Running with Pirates: On freedom, adventure, and fathers and sons
University of Queensland Press, $34.99 pb, 224 pp
His father’s eyes
Kári Gíslason’s memoir of escape and adventure during his early adulthood begins in transit: he is freshly eighteen, ‘sleeping on the floor next to hot air vents at the back of a grand old ferry that connected Brindisi in the heel of Italy with Athens’. Kári is travelling with an ‘often-jolly, sometimes sarcastic’ Scotsman named Paul, and their relationship has begun to fray. Worse, they are low on money, which means their travels and ‘freedom’ may soon be over. Gíslason notes: ‘We were unemployable. I was sickly thin, and my hair past my shoulders and knotted.
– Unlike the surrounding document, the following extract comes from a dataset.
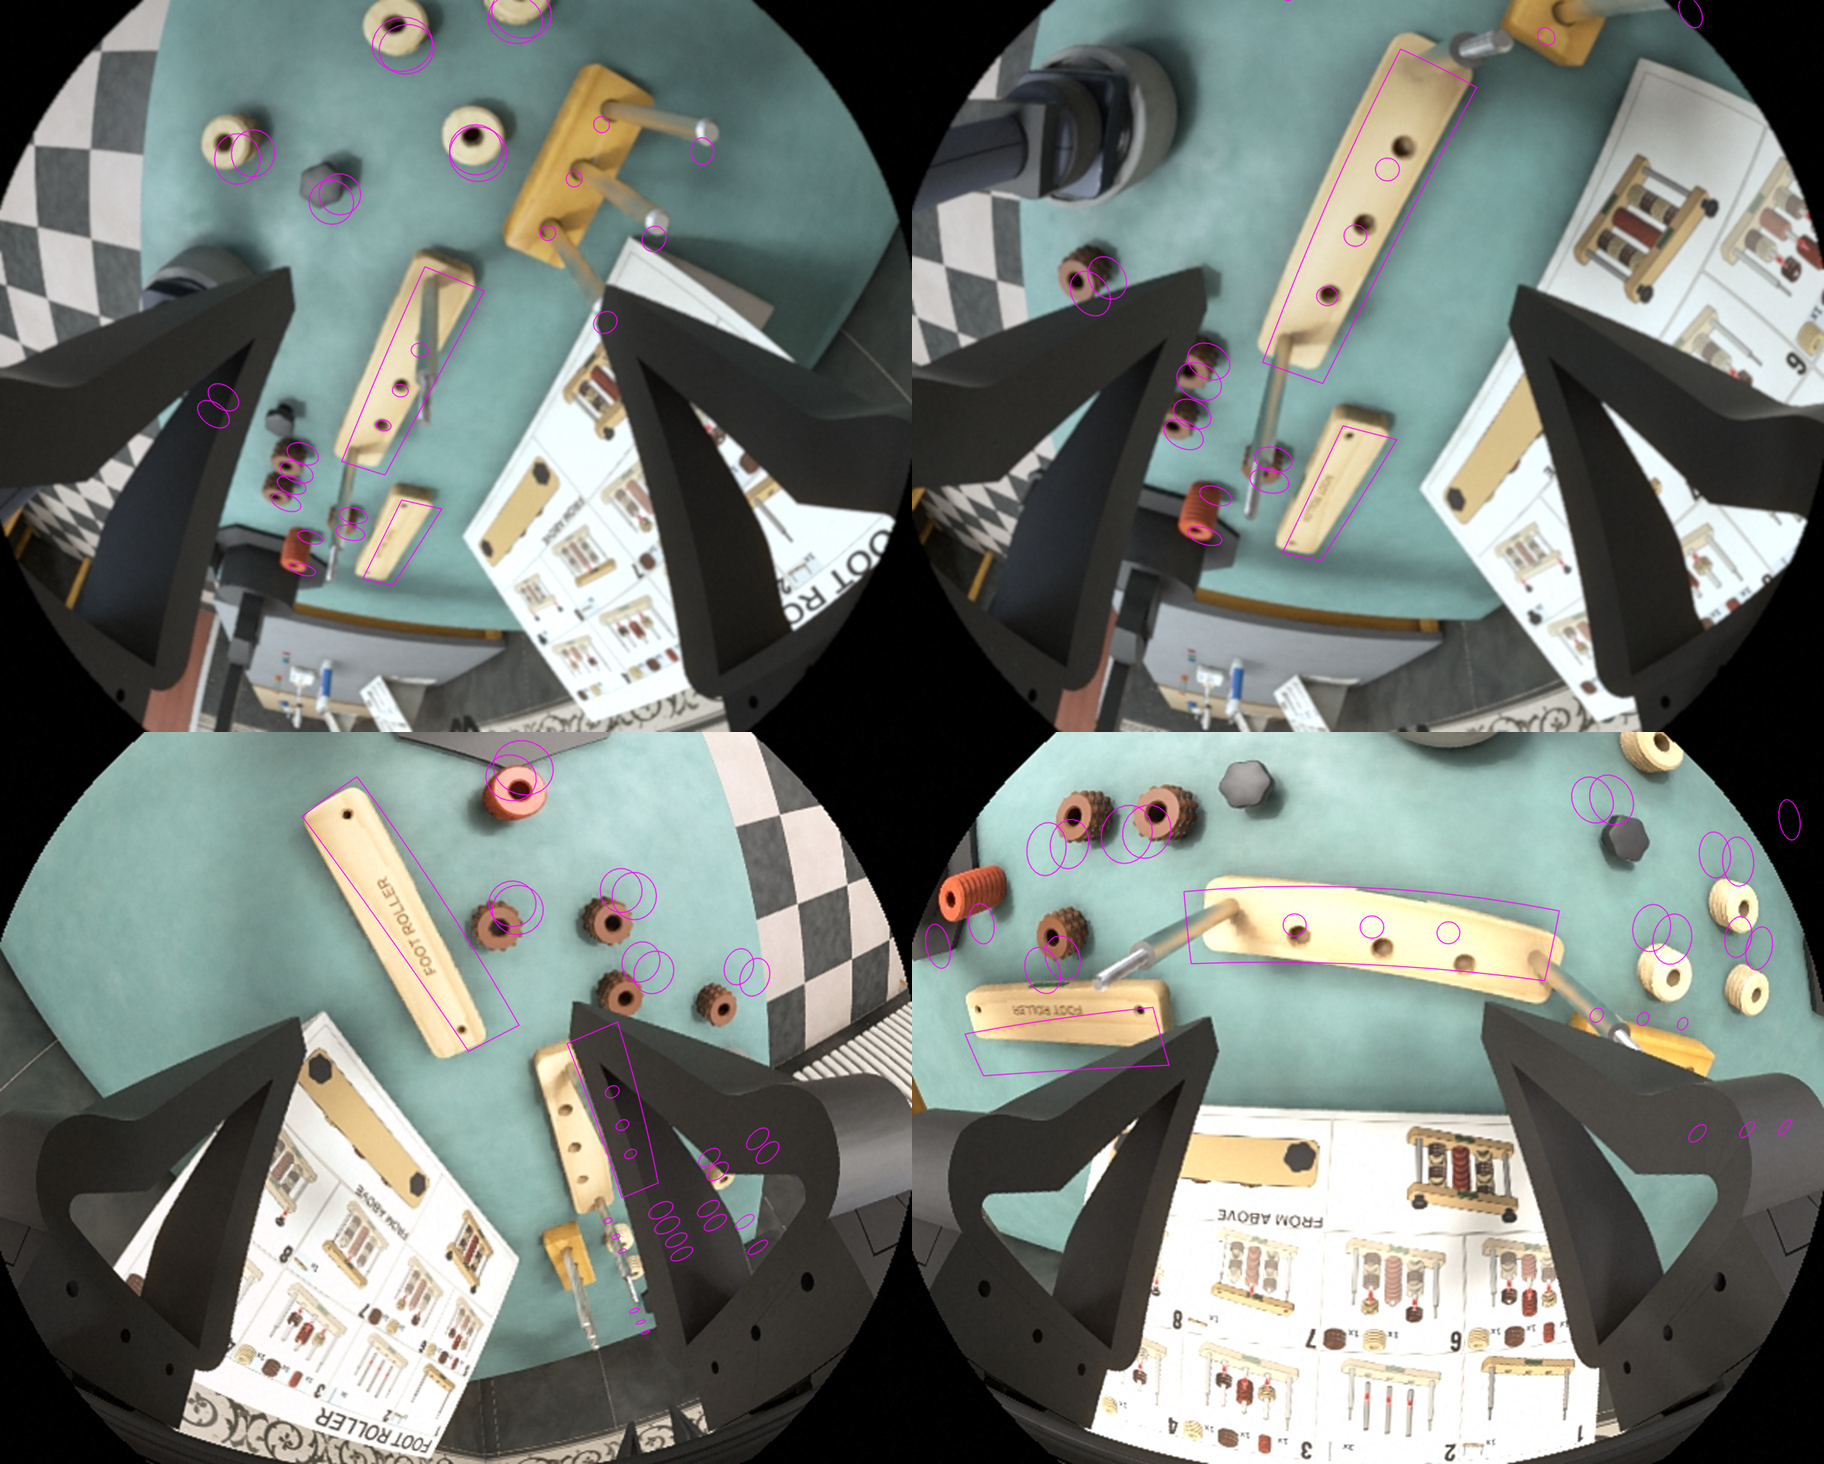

Paul always looked like he’d just woken up.’ Both are searching for ways to forget their troubles and orient themselves as they take the first steps into manhood, but the pressures that come with such a task have left them feeling oppressed and alienated.
Fortunately, a woman who runs a tourist hostel in Corfu offers to take them in and helps them to find work. They can repay her later. This is a consistent theme of Running with Pirates: the people of Corfu are generous with their hospitality, offering shelter, food, employment, and friendship, with one exception: ‘They lock away their girls as though they’re some kind of fragile possessions that need to be kept safe.’